Verfahrensbeteiligte A.________, vertreten durch Rechtsanwalt David Gruber, Beschwerdeführer,
gegen
Einwohnergemeinde Naters, Junkerhof, Kirchstrasse 3, 3904 Naters, Beschwerdegegnerin.
Gegenstand Baubusse,
Beschwerde gegen das Urteil des Kantonsgerichts des Kantons Wallis, Öffentlichrechtliche Abteilung, vom 14. Mai 2024 (A3 23 15).
Sachverhalt:
A.
A.________ liess auf zwei in seinem Eigentum gestandenen Grundstücken in der Gemeinde Naters, Kanton Wallis, nach Erhalt der erforderlichen Baubewilligung eine Terrassenüberbauung erstellen. Nachdem am 12. Juni 2016 auf der Baustelle illegale Bautätigkeiten festgestellt worden waren und nach Einreichen eines in der Folge verlangten angepassten Baugesuchs, das in Bezug auf die Wohnbauten nicht bewilligt worden war, verhängte der Gemeinderat Naters gegenüber A.________ mit Verfügung vom 27. März 2023 eine Busse von Fr. 85'000.-- wegen Nichteinhaltens der Bedingungen und Auflagen der Baubewilligung (Überschreiten der zulässigen Bruttogeschossfläche sowie der zulässigen Geschossfläche).
B.
Das Kantonsgericht des Kantons Wallis bestätigte auf Berufung von A.________ mit Urteil vom 14. Mai 2024 die Verurteilung, reduzierte die Busse jedoch auf Fr. 40'000.--.
C.
A.________ gelangt an das Bundesgericht. Er beantragt die Aufhebung des kantonsgerichtlichen Urteils und das Absehen von der Aussprache einer Baubusse, eventualiter die Rückweisung der Sache an das Kantonsgericht zur neuen Beurteilung. Subeventualiter sei er in Aufhebung des kantonsgerichtlichen Urteils zur Bezahlung einer Baubusse in Höhe von Fr. 10'000.-- zu verurteilen. A.________ ersucht zugleich um aufschiebende Wirkung seiner Beschwerde sowie um Sistierung des bundesgerichtlichen Beschwerdeverfahrens bis zum Vorliegen eines rechtskräftigen Entscheids über ein von ihm zuhanden der Einwohnergemeinde gestelltes Wiedererwägungsgesuch betreffend die Baubewilligung und/oder bis zum Vorliegen eines rechtskräftigen Urteils in einem beim Bezirksgericht Brig hängigen, gegen seinen Architekten geführten Zivilverfahren. Eventualiter sei die Sache ebenfalls zur Sistierung an das Kantonsgericht zurückzuweisen. Das Gesuch um aufschiebende Wirkung wurde am 9. Juli 2024 präsidialiter abgewiesen. Das Kantonsgericht liess sich zur Beschwerde nicht vernehmen. Die Einwohnergemeinde reichte eine Stellungnahme zur Beschwerde ein, mit der es die Abweisung der in der Beschwerde gestellten Anträge beantragt, soweit auf diese einzutreten sei, unter Ausrichtung einer Aufwandsentschädigung. A.________ replizierte.
Erwägungen:
Für die Rüge jeder Rechtsverletzung, die bei der Anwendung von materiellem Strafrecht oder Strafprozessrecht begangen wird, steht die Beschwerde in Strafsachen gemäss Art. 78 ff. BGG zur Verfügung. Die vom Beschwerdeführer bemängelte Baubusse ist strafrechtlicher Natur. Seine als Beschwerde in öffentlich-rechtlichen Angelegenheiten bezeichnete Beschwerdeschrift ist als Beschwerde in Strafsachen entgegenzunehmen.

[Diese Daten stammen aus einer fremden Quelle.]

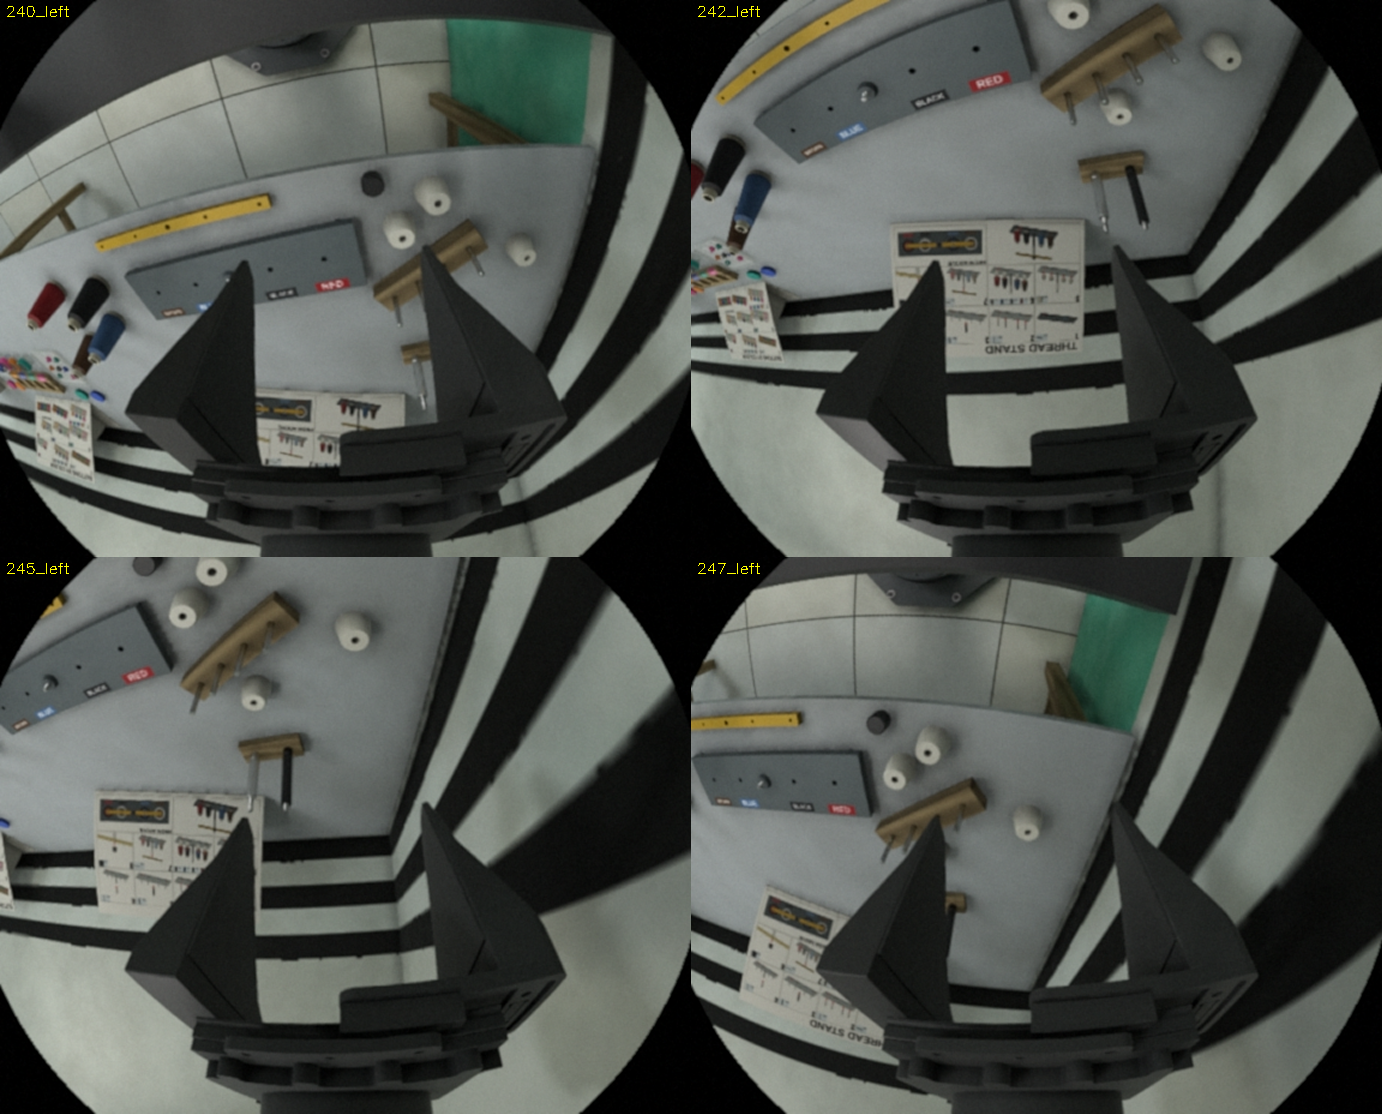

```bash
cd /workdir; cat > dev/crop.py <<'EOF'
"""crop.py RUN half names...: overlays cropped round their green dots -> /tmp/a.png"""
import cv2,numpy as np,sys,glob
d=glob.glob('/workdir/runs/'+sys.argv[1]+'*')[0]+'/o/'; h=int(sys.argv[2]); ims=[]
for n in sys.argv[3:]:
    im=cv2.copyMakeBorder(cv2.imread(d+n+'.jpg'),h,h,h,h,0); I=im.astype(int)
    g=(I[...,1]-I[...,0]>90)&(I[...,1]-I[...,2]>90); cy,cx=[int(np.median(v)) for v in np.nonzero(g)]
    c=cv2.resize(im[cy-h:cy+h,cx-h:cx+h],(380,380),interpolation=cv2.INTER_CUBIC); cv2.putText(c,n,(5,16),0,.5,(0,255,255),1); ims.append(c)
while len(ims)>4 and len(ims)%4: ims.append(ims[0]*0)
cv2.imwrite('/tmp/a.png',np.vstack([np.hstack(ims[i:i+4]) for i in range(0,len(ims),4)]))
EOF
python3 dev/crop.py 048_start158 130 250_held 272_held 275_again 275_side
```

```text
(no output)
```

Der Beschwerdeführer bemängelt den Schuldspruch.
2.1. Er beruft sich unter anderem auf die Verjährung und macht zusammengefasst geltend, die Vorinstanz habe zu Unrecht nicht die im Zeitpunkt der Erteilung der Baubewilligung und des Tatverhaltens in Kraft gewesene kürzere Verjährungsfrist des damals geltenden kantonalen Baugesetzes angewandt, sondern die im aktuellen Baugesetz statuierte längere Frist. Nur deshalb und damit unter Vornahme einer unzulässigen gesetzlichen Rückwirkung sei sie zum Schluss gelangt, das Tatverhalten sei noch nicht verjährt.
2.2. Mit der Beschwerde in Strafsachen kann insbesondere die Verletzung von Bundesrecht gerügt werden (Art. 95 lit. a BGG). Soweit die Vorinstanz kantonales Recht anzuwenden hatte, kann im Wesentlichen geltend gemacht werden, der angefochtene Entscheid verstosse gegen Bundesrecht bzw. gegen die verfassungsmässigen Rechte und Grundsätze. Das Bundesgericht prüft kantonales Recht somit nur auf Bundesrechtsverletzung, namentlich Willkür, hin (vgl. BGE 142 II 369 E. 2.1; 141 I 105 E. 3.3.1; 138 I 143 E. 2). Erklärt das kantonale Strafrecht die Bestimmungen des Schweizerischen Strafgesetzbuchs für anwendbar, finden diese als subsidiäres kantonales Recht Anwendung, weshalb das Bundesgericht ihre Anwendung ebenfalls nur auf Willkür überprüft (vgl. BGE 141 IV 305 E. 1.2, 317 E. 5.4).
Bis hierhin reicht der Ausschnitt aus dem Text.